Don Larsen: The Baseball Player Who Threw a Perfect Game

Don Larsen’s perfect game in the 1956 World Series is one of the most iconic moments in baseball history. Learn more about the man who accomplished this amazing feat.

Don Larsen’s Early Life

Don Larsen was born on August 7, 1929, in Michigan City, Indiana. His father, George Larsen, was a semi-pro baseball player. His family moved around a lot when he was young, following his father’s career. Don started playing baseball when he was just six years old. When he was in high school, he was scouted by the New York Yankees.

Larsen’s family and childhood

Don Larsen was born in Michigan but grew up in San Diego, California, where his father worked as a machinist in a shipyard. His parents divorced when he was eight years old, and his father died soon afterwards. Larsen had two older brothers, but they were much older and not involved in his life. Larsen’s mother worked two jobs to support her family, and he often had to fend for himself. He began drinking at an early age and got into trouble with the law on several occasions.

Larsen’s early interest in baseball

Larsen said that his father introduced him to baseball, and he played catch with his father and brothers in the street outside their house. Larsen also played sandlot ball in San Diego as a youth. He said that while he did not excel at sports in high school, he enjoyed playing baseball. Larsen attended Point Loma High School in San Diego, where he played baseball and basketball. After graduating from high school, Larsen signed a professional contract with theSt. Louis Browns organization in 1945.

Larsen’s Baseball Career

Don Larsen was a professional baseball player who pitched for seven different teams during his career. He is best known for throwing a perfect game during the 1956 World Series.
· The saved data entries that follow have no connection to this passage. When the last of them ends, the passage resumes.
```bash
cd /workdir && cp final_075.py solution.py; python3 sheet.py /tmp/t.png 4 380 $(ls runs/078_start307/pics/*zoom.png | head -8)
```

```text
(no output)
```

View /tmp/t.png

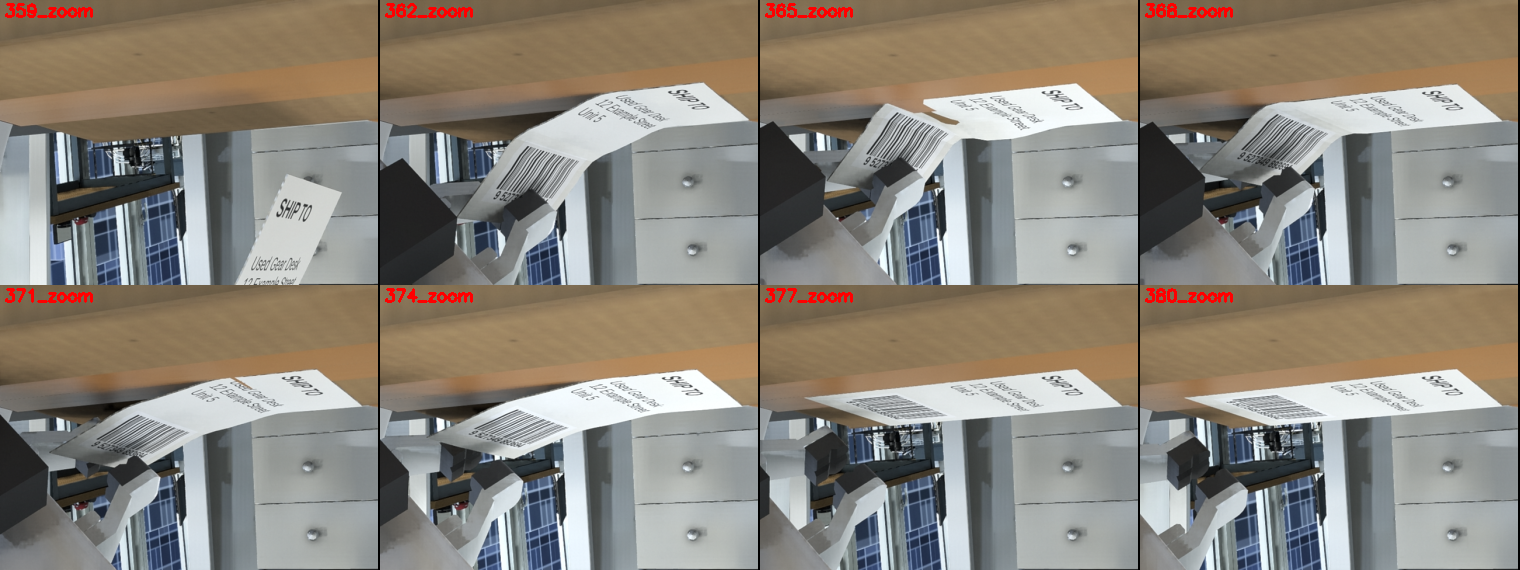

Larsen retired from baseball in 1969 with a record of 96-106.

Larsen’s minor league career

Larsen’s minor league career began in 1948. He played for Class-D clubs in Pennsylvania and Wisconsin, compiling a 6-7 win-loss record with a 4.16 earned run average (ERA) in 22 games started. In 1949, he was promoted to Class-A, playing for the Clinton Pilots in the Western League. Larsen struggled with the Pilots, posting a 6-12 record with a 5.51 ERA in 28 games (19 starts).

Larsen’s time with the Yankees

Larsen first joined the Yankees in 1954. Prior to his time with the Yankees, Larsen had been traded several times and had never really found a home with any team. However, that all changed when he was united with Yogi Berra. The two of them had an amazing amount of chemistry and they quickly became one of the most formidable duos in baseball history.

Larsen spent most of his time with the Yankees as a starting pitcher but he also did have some success as a relief pitcher. In 1955, he was named an All-Star for the first time in his career. He would go on to be named an All-Star two more times in his career (1956 and 1957).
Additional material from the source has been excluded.